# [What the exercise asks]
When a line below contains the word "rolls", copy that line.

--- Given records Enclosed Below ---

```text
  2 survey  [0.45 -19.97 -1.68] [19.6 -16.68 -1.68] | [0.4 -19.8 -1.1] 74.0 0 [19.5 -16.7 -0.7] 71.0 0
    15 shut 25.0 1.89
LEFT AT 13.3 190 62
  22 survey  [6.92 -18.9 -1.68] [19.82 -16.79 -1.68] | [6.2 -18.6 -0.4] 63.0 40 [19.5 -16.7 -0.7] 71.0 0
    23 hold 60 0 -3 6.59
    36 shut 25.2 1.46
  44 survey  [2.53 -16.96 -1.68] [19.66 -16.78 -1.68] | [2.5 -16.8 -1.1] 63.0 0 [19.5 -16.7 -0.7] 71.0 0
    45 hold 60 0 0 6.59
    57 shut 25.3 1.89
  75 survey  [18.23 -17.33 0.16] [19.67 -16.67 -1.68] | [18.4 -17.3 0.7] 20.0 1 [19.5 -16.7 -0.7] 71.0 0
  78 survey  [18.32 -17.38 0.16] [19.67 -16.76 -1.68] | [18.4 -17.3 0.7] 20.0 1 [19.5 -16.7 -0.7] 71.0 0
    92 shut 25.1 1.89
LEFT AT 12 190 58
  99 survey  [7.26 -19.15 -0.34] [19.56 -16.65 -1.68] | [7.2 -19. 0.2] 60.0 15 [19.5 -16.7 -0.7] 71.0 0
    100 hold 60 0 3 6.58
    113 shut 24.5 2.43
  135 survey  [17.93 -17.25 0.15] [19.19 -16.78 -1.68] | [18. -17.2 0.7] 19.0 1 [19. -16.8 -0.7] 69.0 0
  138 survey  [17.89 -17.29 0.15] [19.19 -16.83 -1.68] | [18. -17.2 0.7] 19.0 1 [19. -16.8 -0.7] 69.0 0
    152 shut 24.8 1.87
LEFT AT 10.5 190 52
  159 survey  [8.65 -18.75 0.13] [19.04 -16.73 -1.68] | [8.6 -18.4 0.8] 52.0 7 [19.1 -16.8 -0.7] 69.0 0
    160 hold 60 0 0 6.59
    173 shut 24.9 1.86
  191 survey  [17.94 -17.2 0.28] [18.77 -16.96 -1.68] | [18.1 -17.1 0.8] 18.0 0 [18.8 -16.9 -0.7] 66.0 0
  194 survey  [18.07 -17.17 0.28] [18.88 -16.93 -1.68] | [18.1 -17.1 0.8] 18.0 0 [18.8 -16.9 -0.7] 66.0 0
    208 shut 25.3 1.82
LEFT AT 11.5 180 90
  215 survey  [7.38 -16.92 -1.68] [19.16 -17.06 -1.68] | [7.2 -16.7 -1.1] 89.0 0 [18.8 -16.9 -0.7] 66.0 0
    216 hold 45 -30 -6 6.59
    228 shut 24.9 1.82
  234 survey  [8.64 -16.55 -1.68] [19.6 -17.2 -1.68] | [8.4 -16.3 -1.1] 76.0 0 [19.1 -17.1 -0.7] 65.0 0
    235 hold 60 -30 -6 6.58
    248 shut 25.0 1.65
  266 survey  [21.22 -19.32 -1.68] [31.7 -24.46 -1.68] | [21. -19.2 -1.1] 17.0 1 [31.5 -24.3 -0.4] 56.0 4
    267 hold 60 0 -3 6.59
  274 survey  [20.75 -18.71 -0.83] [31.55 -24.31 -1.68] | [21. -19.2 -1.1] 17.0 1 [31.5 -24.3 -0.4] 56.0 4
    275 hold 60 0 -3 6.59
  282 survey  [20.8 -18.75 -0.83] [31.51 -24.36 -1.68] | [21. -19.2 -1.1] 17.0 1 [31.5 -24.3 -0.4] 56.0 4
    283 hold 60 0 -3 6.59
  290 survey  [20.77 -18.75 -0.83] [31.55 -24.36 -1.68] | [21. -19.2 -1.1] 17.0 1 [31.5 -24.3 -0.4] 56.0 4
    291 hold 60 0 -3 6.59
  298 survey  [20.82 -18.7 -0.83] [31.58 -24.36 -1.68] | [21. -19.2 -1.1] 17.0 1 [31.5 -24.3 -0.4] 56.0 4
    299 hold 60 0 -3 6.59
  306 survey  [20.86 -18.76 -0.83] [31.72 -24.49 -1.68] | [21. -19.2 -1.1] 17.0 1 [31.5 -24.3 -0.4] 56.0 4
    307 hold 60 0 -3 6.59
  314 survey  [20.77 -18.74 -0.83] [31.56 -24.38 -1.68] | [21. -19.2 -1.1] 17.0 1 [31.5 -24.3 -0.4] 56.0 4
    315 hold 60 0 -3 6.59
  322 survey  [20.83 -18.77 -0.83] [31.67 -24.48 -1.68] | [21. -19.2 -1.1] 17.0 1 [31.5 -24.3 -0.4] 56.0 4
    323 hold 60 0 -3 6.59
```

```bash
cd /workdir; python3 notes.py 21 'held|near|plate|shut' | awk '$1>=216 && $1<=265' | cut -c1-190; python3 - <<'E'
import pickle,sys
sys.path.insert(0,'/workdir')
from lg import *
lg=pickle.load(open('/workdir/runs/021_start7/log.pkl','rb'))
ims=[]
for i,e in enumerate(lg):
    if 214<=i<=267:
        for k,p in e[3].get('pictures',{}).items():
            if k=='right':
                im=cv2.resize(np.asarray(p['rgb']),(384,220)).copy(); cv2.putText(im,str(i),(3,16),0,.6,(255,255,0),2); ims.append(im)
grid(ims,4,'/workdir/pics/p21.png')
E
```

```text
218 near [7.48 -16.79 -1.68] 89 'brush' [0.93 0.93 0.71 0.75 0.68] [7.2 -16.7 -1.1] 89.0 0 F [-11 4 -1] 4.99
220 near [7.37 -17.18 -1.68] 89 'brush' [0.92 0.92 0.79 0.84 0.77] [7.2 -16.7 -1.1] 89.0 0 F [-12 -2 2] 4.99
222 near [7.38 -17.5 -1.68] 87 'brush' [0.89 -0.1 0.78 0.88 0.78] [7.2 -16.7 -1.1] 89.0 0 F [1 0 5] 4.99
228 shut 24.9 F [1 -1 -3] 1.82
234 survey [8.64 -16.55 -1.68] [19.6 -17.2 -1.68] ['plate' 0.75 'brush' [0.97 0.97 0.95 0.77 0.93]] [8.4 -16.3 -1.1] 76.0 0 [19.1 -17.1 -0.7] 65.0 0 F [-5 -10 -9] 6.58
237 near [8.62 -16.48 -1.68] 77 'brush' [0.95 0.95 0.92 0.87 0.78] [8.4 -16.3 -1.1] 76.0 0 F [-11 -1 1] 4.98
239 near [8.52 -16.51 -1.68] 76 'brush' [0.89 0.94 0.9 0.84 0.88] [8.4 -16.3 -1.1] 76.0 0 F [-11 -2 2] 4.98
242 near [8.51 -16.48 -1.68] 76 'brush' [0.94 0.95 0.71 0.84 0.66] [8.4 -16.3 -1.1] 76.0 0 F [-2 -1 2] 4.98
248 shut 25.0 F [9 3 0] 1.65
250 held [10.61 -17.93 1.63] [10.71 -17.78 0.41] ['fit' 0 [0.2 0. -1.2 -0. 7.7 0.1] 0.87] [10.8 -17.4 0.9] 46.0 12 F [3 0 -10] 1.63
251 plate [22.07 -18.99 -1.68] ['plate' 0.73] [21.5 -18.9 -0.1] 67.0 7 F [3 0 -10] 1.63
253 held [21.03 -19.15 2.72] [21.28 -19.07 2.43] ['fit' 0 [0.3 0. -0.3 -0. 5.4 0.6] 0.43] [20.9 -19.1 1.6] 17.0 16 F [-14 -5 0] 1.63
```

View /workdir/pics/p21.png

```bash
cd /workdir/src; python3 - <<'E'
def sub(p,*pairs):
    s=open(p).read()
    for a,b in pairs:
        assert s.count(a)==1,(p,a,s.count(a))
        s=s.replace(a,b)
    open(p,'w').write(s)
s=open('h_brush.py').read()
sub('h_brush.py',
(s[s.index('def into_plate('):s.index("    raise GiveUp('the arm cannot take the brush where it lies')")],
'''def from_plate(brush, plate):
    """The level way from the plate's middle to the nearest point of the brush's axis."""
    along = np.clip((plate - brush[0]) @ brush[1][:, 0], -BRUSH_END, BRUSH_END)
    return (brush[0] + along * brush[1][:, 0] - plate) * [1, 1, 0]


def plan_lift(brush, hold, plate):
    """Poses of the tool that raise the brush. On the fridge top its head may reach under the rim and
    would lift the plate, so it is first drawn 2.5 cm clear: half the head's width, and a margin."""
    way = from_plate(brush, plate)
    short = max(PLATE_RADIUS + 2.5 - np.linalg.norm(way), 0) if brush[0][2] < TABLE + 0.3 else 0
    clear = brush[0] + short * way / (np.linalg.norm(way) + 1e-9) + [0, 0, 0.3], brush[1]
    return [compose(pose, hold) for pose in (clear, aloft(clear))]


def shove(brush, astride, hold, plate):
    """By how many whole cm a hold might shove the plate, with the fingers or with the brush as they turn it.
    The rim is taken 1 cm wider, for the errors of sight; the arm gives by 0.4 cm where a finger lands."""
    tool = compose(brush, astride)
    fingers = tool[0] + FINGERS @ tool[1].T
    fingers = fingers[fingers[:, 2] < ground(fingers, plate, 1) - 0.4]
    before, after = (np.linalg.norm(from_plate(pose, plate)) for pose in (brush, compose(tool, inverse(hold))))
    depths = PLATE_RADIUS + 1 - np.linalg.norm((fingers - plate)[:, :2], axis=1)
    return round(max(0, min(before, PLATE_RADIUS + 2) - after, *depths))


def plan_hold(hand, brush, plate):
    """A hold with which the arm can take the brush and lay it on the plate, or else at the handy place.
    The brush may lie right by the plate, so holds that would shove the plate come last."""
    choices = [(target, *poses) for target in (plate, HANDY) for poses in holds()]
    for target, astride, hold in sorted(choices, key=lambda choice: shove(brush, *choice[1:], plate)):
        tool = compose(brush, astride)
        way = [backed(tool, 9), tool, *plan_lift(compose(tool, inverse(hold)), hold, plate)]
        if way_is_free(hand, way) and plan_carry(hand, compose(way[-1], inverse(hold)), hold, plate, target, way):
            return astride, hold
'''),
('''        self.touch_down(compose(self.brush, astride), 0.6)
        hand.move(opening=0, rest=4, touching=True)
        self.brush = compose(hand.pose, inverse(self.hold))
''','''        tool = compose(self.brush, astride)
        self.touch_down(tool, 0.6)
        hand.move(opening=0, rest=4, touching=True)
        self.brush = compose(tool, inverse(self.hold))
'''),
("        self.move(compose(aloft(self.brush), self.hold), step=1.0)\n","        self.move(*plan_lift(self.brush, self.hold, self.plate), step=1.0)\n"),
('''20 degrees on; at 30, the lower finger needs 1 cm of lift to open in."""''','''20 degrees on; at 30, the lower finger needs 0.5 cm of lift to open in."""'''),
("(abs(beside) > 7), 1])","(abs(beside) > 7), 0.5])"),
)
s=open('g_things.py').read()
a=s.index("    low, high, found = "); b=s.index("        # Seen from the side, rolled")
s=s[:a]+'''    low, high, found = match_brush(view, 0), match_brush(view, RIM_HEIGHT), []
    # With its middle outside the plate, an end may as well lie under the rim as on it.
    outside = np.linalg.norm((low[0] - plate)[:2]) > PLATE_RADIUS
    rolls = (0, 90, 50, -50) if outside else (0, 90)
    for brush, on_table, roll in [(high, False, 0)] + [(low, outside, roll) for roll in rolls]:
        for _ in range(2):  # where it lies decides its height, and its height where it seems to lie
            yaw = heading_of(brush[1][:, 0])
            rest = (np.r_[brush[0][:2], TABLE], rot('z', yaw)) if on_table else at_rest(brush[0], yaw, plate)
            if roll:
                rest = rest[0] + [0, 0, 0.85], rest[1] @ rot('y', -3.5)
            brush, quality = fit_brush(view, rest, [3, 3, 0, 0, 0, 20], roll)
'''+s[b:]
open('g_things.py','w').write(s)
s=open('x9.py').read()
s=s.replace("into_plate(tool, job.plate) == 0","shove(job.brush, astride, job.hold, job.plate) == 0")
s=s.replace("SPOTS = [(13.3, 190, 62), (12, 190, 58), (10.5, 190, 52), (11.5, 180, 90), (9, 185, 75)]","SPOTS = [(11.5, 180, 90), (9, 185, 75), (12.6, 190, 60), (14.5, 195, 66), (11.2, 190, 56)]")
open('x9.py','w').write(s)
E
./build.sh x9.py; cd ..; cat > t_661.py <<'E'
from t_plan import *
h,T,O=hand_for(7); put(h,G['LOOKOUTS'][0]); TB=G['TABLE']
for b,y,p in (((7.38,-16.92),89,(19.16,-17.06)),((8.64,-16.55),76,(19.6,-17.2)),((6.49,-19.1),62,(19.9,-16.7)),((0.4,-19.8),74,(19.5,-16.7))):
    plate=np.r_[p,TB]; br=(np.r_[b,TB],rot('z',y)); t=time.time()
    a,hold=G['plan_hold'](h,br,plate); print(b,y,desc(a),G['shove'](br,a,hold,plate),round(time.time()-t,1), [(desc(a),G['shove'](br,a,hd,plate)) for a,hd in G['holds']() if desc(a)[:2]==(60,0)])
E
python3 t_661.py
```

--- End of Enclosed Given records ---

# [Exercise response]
    rolls = (0, 90, 50, -50) if outside else (0, 90)
    for brush, on_table, roll in [(high, False, 0)] + [(low, outside, roll) for roll in rolls]:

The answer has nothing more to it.